Sono in vigore le nuove modalità per l’accertamento sanitario della disabilità nelle province interessate dalla sperimentazione della riforma. Le procedure cambiano in base alla situazione della persona e prevedono due percorsi distinti.

Minori, adulti e anziani dai 70 anni in su autosufficienti

Per questa categoria è previsto il nuovo iter sperimentale, che dal 1° gennaio 2027 sarà esteso a tutte le province italiane.

Il percorso prevede tre passaggi:

  1. Rivolgersi al medico certificatore (ad esempio il medico di medicina generale), che trasmette all’INPS il certificato introduttivo.
  2. Non è necessario presentare la domanda amministrativa. Sarà invece richiesto di comunicare direttamente all’INPS i dati socioeconomici necessari (redditi, IBAN, eventuali ricoveri e altre informazioni utili all’erogazione delle prestazioni economiche).
  3. L’INPS convocherà l’interessato per la visita e invierà successivamente il verbale con l’esito dell’accertamento.
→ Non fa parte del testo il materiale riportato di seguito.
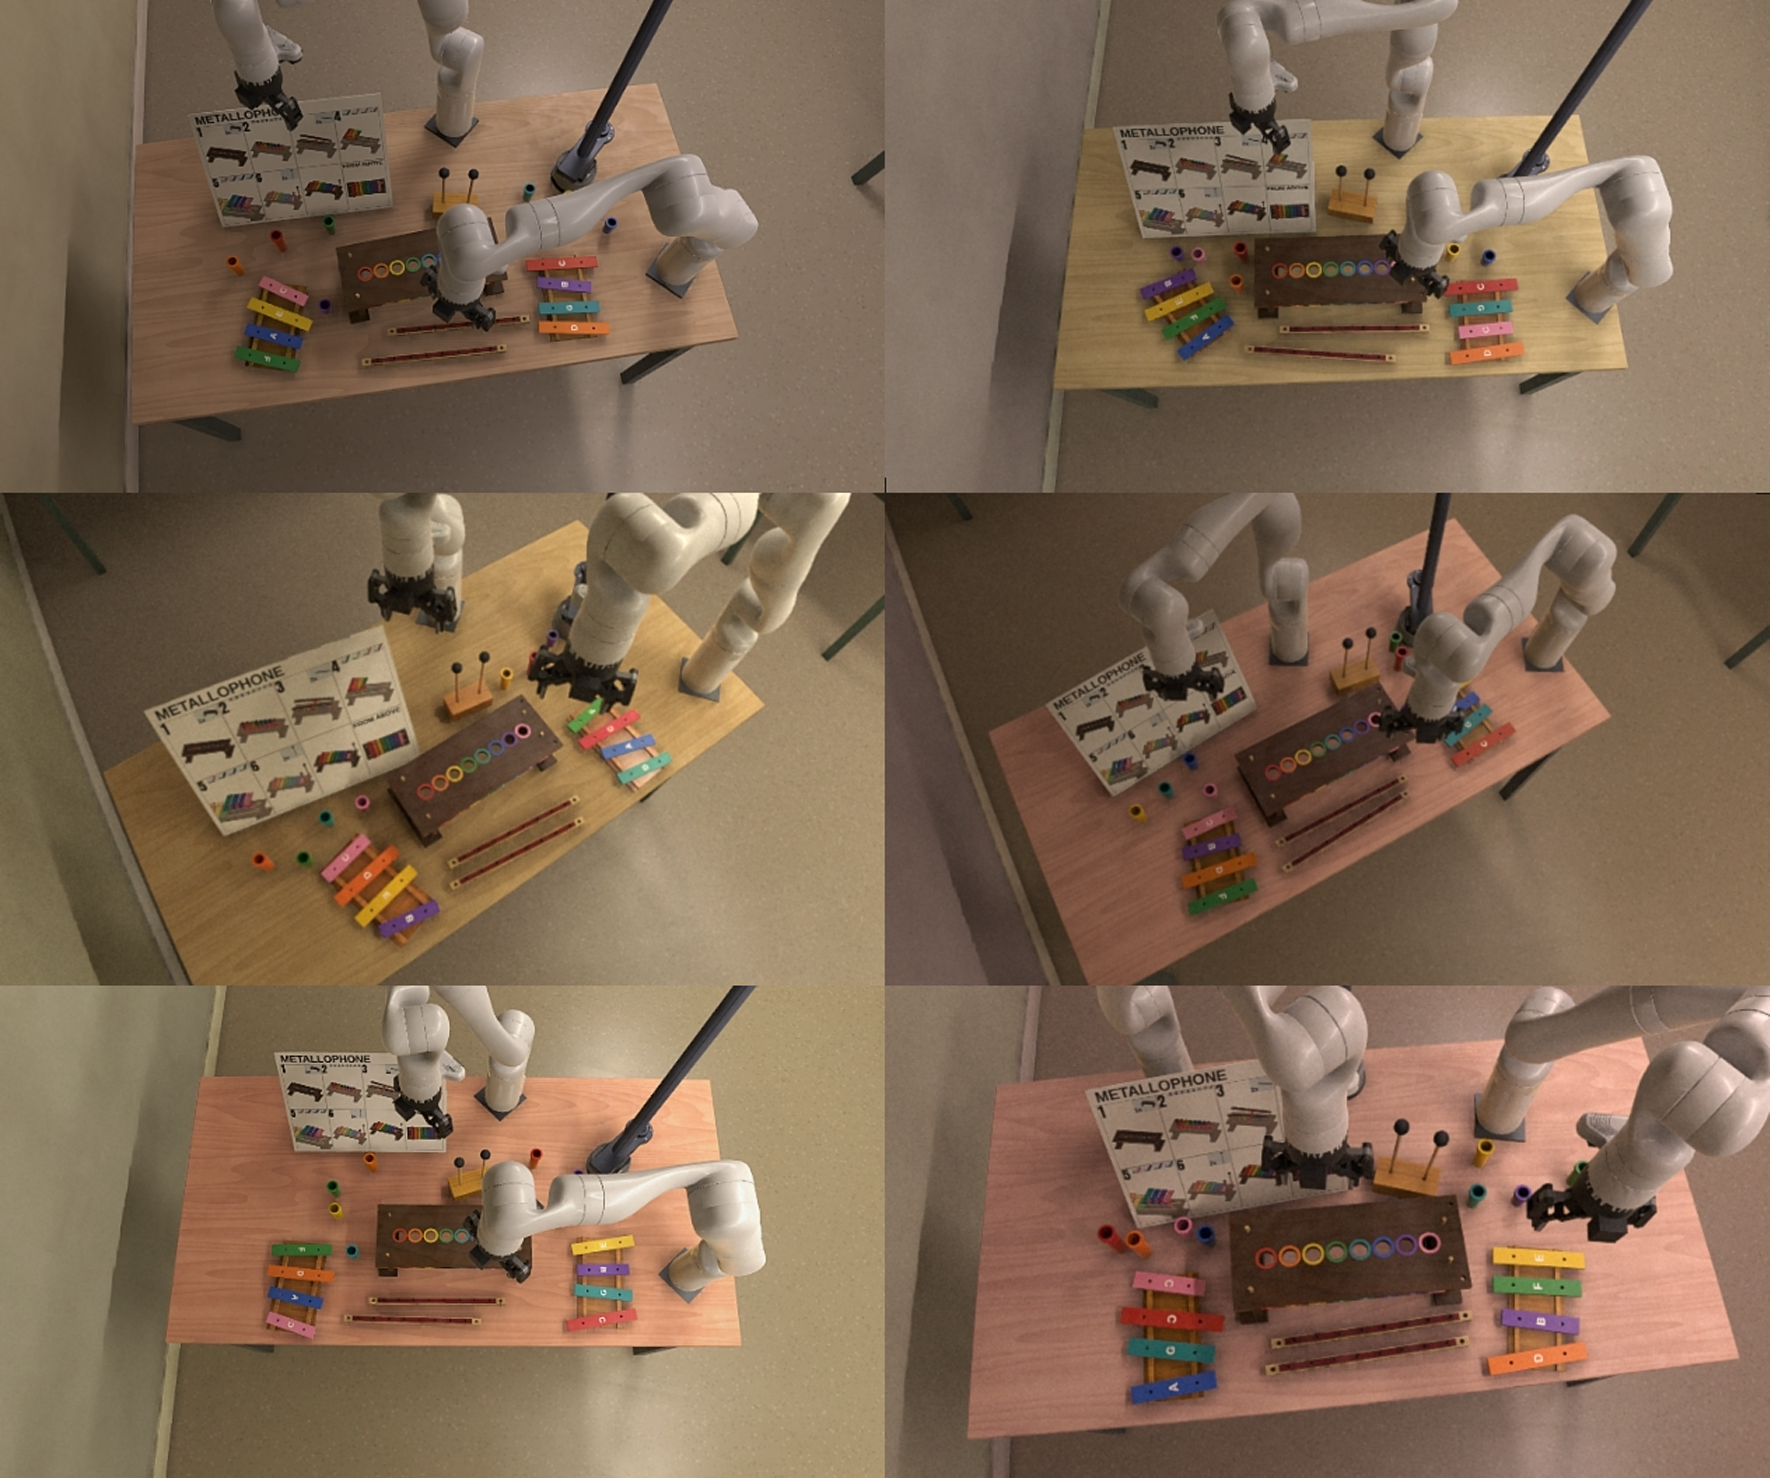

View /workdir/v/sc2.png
Anziani dai 70 anni in su non autosufficienti

Per gli over 70 non autosufficienti, questo percorso è già operativo dal 1° giugno 2026 in tutte le province italiane.

L’iter è il seguente:

  1. Il medico certificatore valuta la condizione di non autosufficienza, compila il certificato introduttivo e lo trasmette all’INPS.
  2. Entro 90 giorni dalla certificazione medica è necessario presentare la domanda amministrativa all’INPS.
  3. Il richiedente sarà convocato per la visita dalla Commissione medica dell’ASL oppure dal Centro medico legale dell’INPS, secondo l’organizzazione territoriale.
  4. Al termine della procedura, l’INPS invierà a domicilio il verbale con l’esito della valutazione.

Il Patronato INAS CISL ti aiuta

In Romagna, la sperimentazione è già attiva nelle province di Forlì-Cesena, Ravenna e Rimini. Se risiedi o sei domiciliato in uno di questi territori, puoi rivolgerti alle sedi INAS CISL e FNP CISL Romagna per ricevere assistenza nella procedura di accertamento della disabilità. 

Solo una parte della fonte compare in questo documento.